This Is What Happy Looks Like(32)
As he passed a hardware store with one of those old-fashioned mechanical horses out front, he noticed a sign in the window announcing the annual Fourth of July festival, and he paused to examine it more closely. Every year, it seemed, there was an all-day party in the town square, a concert and cookout followed by dancing and a fireworks display, and even now, Graham could almost picture it: the streets filled with people, kids running around with sparklers, the distant pop of firecrackers, and the swell of music in the air. It reminded him of the celebrations in his own hometown, and he was struck by the memory of all the parades he’d watched with his parents when he was younger, the three of them waving flags as the marching bands boomed past.
He was halfway down the block, heading in the direction of Ellie’s house, when it occurred to him that he’d still be in Henley then. The production wouldn’t be moving back to L.A. until a couple of days after the Fourth, and though Graham couldn’t remember the exact schedule at the moment—had, in fact, hardly even looked at it yet—he was sure they must have at least a little bit of time off during the holiday weekend.
Before he had a chance to think it through, he pulled his phone from his pocket and dialed his parents. As it rang, the possibilities of the weekend expanded in his mind, and he found himself smiling at the idea of it. His parents had only ever visited him once on set, and that was right at the beginning, during one of his first scenes, which had been shot in a studio in L.A. They’d been hopelessly out of place, the two of them standing off to the side in their cable-knit sweaters and glasses, his mom shivering from the low temperatures in the studio, his dad squinting against the glare of the lights. During a break, his mother had given him a kiss on the cheek and explained that she wasn’t feeling well, and Graham watched them walk out the door with a leaden feeling in his stomach, a sense that something had already been lost between them.

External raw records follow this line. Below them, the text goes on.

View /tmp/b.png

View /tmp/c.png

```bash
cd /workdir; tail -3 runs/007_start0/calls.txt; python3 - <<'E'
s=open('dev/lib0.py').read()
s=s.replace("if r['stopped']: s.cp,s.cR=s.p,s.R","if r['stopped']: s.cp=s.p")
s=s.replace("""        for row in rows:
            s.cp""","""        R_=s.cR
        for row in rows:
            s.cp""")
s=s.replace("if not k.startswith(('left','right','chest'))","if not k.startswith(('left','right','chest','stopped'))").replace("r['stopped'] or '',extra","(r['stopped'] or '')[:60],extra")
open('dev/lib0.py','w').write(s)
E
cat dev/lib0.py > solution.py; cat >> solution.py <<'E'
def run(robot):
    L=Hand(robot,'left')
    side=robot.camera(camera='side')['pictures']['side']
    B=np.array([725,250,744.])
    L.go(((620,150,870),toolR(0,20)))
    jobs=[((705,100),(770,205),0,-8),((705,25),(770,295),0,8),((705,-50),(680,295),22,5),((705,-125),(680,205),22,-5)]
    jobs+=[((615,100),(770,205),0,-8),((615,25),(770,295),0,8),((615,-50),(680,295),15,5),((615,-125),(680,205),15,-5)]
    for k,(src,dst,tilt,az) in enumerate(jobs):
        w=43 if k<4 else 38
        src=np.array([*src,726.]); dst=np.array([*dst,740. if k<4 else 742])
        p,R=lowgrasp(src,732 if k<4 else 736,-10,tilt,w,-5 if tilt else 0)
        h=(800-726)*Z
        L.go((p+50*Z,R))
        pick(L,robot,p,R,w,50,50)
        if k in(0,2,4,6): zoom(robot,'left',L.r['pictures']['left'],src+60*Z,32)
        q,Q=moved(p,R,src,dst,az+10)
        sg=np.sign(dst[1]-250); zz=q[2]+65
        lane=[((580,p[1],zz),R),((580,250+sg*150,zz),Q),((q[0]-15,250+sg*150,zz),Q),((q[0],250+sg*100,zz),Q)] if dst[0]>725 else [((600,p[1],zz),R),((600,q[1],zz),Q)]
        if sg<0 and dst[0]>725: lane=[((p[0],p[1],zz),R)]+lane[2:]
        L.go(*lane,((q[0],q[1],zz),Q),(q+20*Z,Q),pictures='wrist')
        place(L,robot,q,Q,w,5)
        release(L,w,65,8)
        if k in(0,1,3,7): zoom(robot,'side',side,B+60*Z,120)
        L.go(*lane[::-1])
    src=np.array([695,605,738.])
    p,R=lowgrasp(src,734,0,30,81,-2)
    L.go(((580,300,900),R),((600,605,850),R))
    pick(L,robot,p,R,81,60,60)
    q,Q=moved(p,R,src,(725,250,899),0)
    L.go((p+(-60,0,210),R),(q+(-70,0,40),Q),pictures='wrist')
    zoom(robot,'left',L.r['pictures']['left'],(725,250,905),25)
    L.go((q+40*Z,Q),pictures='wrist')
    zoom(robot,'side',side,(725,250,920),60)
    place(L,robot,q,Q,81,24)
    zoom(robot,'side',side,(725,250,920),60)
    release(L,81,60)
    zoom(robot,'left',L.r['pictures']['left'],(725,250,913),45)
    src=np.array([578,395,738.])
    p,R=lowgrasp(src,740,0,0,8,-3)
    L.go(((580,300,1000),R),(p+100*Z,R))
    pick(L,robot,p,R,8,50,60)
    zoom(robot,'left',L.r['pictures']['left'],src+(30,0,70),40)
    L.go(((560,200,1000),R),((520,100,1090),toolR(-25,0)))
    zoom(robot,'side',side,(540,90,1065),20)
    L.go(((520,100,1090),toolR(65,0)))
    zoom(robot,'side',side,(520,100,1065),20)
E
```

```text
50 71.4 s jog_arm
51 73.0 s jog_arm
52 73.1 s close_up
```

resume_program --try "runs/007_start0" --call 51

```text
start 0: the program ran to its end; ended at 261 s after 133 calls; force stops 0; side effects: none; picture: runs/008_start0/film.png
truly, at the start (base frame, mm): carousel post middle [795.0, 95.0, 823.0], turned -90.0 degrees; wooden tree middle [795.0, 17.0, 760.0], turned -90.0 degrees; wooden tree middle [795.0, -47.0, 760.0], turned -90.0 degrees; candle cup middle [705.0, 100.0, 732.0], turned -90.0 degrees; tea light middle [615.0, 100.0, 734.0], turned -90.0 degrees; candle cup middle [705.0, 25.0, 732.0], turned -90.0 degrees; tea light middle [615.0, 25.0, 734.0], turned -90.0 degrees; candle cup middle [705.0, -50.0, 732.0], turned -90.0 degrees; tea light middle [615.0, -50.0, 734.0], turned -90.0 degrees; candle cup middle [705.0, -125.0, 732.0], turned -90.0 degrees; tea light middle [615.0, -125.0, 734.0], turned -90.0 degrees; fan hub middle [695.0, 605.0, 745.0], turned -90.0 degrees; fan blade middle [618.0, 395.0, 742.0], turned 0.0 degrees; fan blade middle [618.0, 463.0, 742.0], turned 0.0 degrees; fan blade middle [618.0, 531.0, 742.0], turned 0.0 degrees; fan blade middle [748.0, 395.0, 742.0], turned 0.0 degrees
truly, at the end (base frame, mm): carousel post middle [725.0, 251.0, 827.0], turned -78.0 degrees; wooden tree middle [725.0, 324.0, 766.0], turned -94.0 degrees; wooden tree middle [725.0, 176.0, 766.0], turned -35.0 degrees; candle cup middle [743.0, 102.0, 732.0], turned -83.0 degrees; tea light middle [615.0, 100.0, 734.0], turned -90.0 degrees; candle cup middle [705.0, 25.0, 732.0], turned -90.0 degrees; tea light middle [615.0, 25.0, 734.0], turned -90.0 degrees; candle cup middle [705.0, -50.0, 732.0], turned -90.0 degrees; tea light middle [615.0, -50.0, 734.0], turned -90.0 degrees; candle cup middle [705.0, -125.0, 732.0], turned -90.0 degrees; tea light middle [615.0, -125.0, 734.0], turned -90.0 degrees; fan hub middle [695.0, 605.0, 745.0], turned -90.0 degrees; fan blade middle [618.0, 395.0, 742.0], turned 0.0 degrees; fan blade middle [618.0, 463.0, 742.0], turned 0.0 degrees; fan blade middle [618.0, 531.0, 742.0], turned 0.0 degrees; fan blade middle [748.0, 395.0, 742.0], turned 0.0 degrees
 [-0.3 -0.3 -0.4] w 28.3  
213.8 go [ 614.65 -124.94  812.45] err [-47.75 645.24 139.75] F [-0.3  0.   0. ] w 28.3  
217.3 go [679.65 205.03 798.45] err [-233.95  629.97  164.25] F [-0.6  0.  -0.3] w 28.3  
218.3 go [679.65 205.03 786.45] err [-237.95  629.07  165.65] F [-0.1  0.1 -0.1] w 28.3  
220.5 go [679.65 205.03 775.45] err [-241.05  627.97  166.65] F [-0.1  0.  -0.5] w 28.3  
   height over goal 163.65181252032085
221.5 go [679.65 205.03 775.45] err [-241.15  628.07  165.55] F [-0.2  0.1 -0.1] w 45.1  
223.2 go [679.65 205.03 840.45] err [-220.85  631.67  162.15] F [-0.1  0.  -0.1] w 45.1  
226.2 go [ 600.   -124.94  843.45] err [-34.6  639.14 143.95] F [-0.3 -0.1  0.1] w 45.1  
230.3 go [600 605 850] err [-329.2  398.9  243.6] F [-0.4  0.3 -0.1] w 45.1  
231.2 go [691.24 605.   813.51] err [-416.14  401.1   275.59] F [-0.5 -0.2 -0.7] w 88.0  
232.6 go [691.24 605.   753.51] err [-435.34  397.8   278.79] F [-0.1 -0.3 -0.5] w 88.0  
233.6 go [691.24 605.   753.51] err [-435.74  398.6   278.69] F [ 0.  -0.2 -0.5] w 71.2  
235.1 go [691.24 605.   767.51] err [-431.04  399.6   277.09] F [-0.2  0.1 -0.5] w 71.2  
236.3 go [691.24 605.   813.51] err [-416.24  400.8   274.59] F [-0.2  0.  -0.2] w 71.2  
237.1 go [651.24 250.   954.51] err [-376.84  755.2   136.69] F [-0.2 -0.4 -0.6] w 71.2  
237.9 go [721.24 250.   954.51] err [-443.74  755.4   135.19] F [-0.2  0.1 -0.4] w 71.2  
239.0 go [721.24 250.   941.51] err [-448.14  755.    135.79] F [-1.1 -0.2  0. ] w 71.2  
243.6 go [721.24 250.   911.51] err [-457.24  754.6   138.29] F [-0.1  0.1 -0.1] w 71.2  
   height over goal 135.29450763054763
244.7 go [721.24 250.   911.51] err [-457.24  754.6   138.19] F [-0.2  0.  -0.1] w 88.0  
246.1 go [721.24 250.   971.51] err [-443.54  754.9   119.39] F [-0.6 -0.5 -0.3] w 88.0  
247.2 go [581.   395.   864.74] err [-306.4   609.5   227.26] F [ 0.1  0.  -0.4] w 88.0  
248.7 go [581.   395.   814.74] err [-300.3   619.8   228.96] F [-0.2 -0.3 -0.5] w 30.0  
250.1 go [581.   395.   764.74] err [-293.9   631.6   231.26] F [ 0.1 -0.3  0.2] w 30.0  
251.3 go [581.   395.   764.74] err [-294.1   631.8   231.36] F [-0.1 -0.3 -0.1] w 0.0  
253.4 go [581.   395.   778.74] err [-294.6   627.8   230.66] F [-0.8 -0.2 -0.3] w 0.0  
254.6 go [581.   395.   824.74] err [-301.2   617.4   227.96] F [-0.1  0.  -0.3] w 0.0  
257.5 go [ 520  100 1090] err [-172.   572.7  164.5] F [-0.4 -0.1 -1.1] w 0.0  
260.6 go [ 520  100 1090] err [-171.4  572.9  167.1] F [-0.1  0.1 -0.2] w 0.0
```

But this would be different. He could show them around, impress them with his knowledge of the production, let them see him in action in a place where they’d be more comfortable. He’d take them on a tour of the town, buy them dinner at the Lobster Pot, bring them to the festival so that they could watch the fireworks together, just like they had when he was younger. Maybe he’d go fishing with his dad. Maybe they could even meet Ellie.
When the answering machine picked up—the same recorded message that had been on there for years—he snapped back, clearing his throat. “Hey, guys,” he said, then hesitated. “It’s me. Just wanted to see if you had plans for the Fourth. If not, I was thinking maybe you could come out and visit the set. You’d love it here. It sort of reminds me of home. And it could be fun for you to spend the weekend. I’m in Maine, by the way. Can’t remember if you knew that. Anyway, let me know what you think…”
He trailed off, then hung up fast, already feeling less certain of his plan. His parents hardly ever traveled. When Graham was a kid, they took exactly one family vacation a year, driving two hours to an oceanside motel, where they’d stay exactly three days before returning home again, pink-cheeked and sun-drunk from their hours on the beach. It wasn’t that they weren’t curious about the world; it was just that it was all they could afford on two teachers’ salaries.
“We live in California,” they’d always say cheerily. “Our whole life is like a vacation.”
But the California that Graham had grown up in was very different from the one he lived in now. It was even different from the one where he’d gone to school, a twenty-minute drive from home that might as well have been twenty hours. Just before his freshman year, he’d managed to win a partial academic scholarship to a private school a few towns over, and his parents used the money his grandparents left him to make up for the rest. It was an amount that had seemed vast to Graham at the time, and he’d felt guilty about taking it when there were so many other things they could have done with it: make repairs on the house, replace their puttering car, pay off the bills that seemed to collect on his dad’s desk with alarming frequency.
Now, of course, Graham had enough money to do all of those things: he could buy his parents a brand-new home or a whole fleet of cars, send them on a trip around the world or pay down all their debt without even blinking. But the only thing they really wanted—the only thing they’d ever really wanted—was for him to go to college.
It wasn’t that they weren’t supportive of his acting, but they seemed to regard it as something to be tolerated, a stopover on the way to higher education rather than something that might shape the rest of his life. The only movies his dad ever watched were old black-and-white classics, and he didn’t consider anything made in the last few decades to count as art. When Graham took them to the premiere of his first movie, they clapped and smiled in all the right places, but he’d been acutely aware of how it all must have looked to them: the fight sequences strewn with high-octane special effects, the over-the-top dialogue, and, worst of all, the scene where he’d finally kissed the heroine, which had not until that moment struck him as unbearably cheesy.
Graham knew that even as they tiptoed around him, strangers in the foreign terrain of his new life, they were hoping he might come to his senses, get this whole acting thing out of his system. They had a habit of talking about his career as if it were a gap year of sorts, as if he were putting off college to run away for a season with the circus or spend a few months studying the mating habits of monkeys in Bali. But the truth was that Graham had no intention of going to college next year. Once he finished his high school equivalency with the help of his on-set tutor, that would be it for him.